Título: Desarticulação faz Brasil perder na OMC
Autor: Chade, Jamil
Fonte: O Estado de São Paulo, 14/03/2007, Vida&, p. A17

O Brasil perdeu para si mesmo no tribunal da Organização Mundial do Comércio (OMC), que anteontem decretou que o governo precisará modificar sua lei de importação de pneus recauchutados. A disputa foi aberta pela Europa, que ontem criticou duramente o comportamento do Itamaraty de tentar dar uma dimensão ambiental ao caso. O Estado teve acesso a partes do documento dos árbitros, ainda confidencial. Ele deixa claro que o problema no País não é a existência de medidas ambientais, mas a 'falta de consistência' em sua aplicação por parte do governo.

Para especialistas que também tiveram acesso ao relatório, a derrota do País foi resultado da desarticulação entre os ministérios nos temas comerciais e ambientais. A briga começou em 2005 quando Bruxelas alegou que a lei brasileira era discriminatória. Ela estabelecia a proibição da importação de pneus recauchutados. No processo, o Brasil insistiu que a norma existia por motivos ambientais. Acontece que os produtos de alguns países continuam entrando no Brasil. Países do Mercosul, por uma decisão do tribunal do bloco, conseguiram ter acesso ao mercado. Além disso, por meio de ações judiciais, importadores conseguem derrubar barreiras e entrar com os pneus no Brasil.

A OMC, em sua argumentação, deu razão ao fato de que um país pode aplicar leis ambientais como forma de barrar a entrada de um produto. Mas, caso tenha a lei, precisaria aplicar a todos os países. Além disso, não poderia permitir que liminares autorizem a importação.

Para advogados, o Brasil teria duas opções a partir de agora. A primeira seria bloquear todos os pneus recauchutados de todos os países. Para isso, precisaria impedir importação do Uruguai. E teria de acabar com as liminares, o que envolveria coordenação entre Justiça e Ministério do Meio Ambiente. A segunda opção seria abrir o mercado, como querem os europeus, e criar um sistema para lidar com o produto.

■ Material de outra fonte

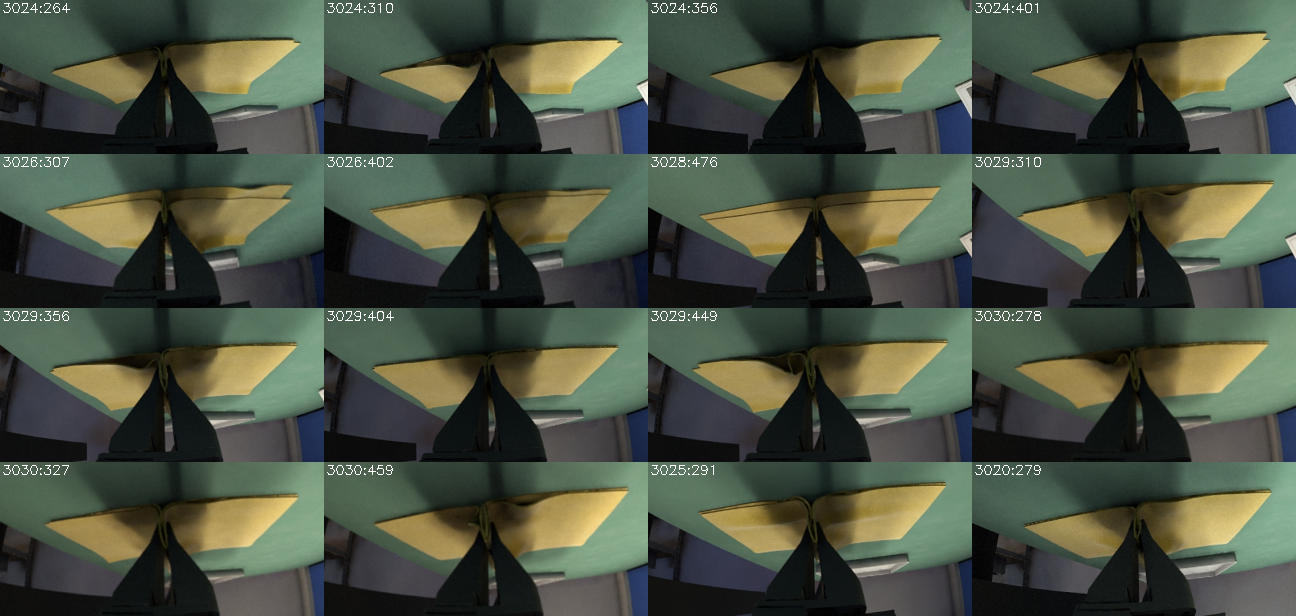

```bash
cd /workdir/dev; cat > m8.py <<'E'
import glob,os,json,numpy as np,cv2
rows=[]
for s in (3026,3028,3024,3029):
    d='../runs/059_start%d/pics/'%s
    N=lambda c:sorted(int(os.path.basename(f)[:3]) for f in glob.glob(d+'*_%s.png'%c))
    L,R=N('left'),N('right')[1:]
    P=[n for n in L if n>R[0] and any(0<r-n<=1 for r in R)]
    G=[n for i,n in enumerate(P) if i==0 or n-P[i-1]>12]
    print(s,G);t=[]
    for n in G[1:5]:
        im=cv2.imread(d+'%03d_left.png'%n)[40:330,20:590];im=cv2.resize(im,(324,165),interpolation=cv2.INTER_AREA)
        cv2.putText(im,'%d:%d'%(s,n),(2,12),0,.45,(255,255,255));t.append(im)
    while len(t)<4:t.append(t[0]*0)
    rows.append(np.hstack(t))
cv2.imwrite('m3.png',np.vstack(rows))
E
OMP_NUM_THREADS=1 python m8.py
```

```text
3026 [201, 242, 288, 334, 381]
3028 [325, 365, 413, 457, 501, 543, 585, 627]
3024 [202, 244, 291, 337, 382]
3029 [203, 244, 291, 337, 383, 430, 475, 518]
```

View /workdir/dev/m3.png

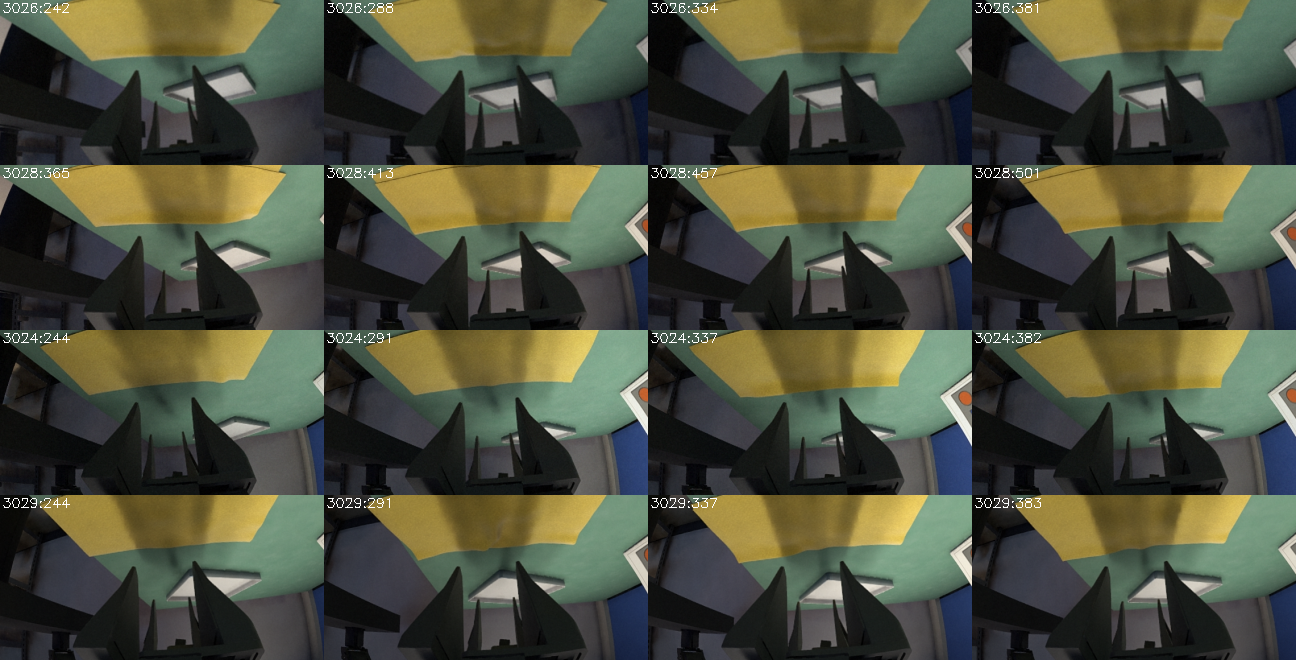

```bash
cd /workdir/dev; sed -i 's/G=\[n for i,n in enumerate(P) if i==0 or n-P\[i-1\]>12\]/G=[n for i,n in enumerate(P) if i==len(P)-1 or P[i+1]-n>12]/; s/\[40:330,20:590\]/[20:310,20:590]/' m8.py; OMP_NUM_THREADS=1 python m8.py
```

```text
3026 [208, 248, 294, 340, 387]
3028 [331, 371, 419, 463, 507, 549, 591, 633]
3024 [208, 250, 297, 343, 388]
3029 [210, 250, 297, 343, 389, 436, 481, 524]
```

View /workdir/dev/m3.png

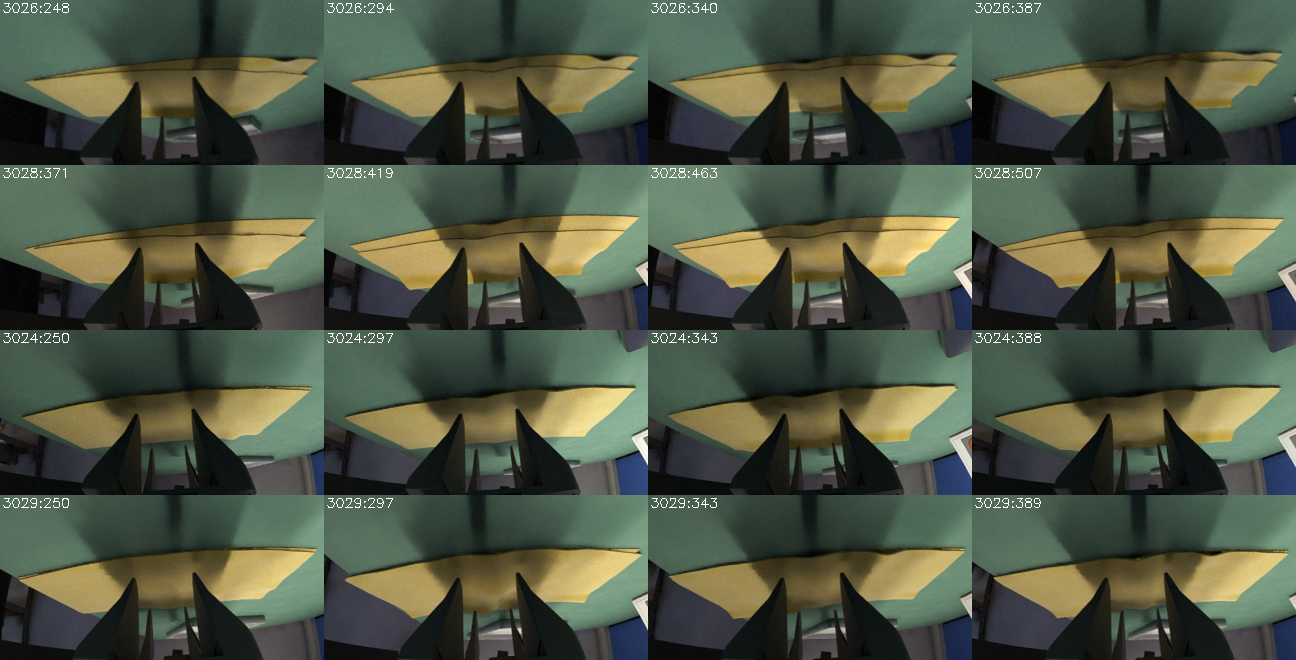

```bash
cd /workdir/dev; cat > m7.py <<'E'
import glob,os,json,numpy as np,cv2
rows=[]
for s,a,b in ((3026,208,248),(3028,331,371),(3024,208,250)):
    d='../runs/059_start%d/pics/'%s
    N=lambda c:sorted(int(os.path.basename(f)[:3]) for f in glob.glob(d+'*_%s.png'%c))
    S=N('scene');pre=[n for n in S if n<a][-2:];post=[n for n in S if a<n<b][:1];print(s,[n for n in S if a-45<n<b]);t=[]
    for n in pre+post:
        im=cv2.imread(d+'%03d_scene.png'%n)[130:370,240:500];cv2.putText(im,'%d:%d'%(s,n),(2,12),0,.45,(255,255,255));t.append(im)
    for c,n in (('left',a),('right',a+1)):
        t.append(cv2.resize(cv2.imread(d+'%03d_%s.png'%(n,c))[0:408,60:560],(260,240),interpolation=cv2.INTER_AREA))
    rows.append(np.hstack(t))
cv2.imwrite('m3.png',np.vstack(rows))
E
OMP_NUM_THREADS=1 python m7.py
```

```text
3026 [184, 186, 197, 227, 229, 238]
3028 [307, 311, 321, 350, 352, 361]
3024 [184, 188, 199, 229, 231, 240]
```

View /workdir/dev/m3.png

O ministro das Relações Exteriores, Celso Amorim, questionou o enfoque dado pela imprensa à decisão. 'É uma interpretação da União Européia que os jornalistas brasileiros 'compram' imediatamente.' Segundo ele, o relatório é 'muito favorável' à tese brasileira. 'Nos protege e acata a nossa argumentação de que razões de meio ambiente podem ser invocadas', afirmou.

Em Genebra, a disputa está sendo tratada com cautela pelo impacto que pode ter, principalmente entre ambientalistas. A UE, porém, atacou o Brasil, acusando o governo de estar tentando desviar a atenção da disputa e usando argumentos 'equivocados' para legitimar suas medidas. 'Nossa disputa é industrial, não ambiental', disse um porta-voz da Europa. Bruxelas classificou de 'lamentável' o comportamento do governo de 'usar motivos ambientais' para justificar seus argumentos.

Para explicar o caso, o deputado Fernando Gabeira (PV-RJ) convidará o diretor do Departamento Econômico do Itamaraty, ministro Roberto Azevedo, a comparecer à Comissão de Meio Ambiente da Câmara.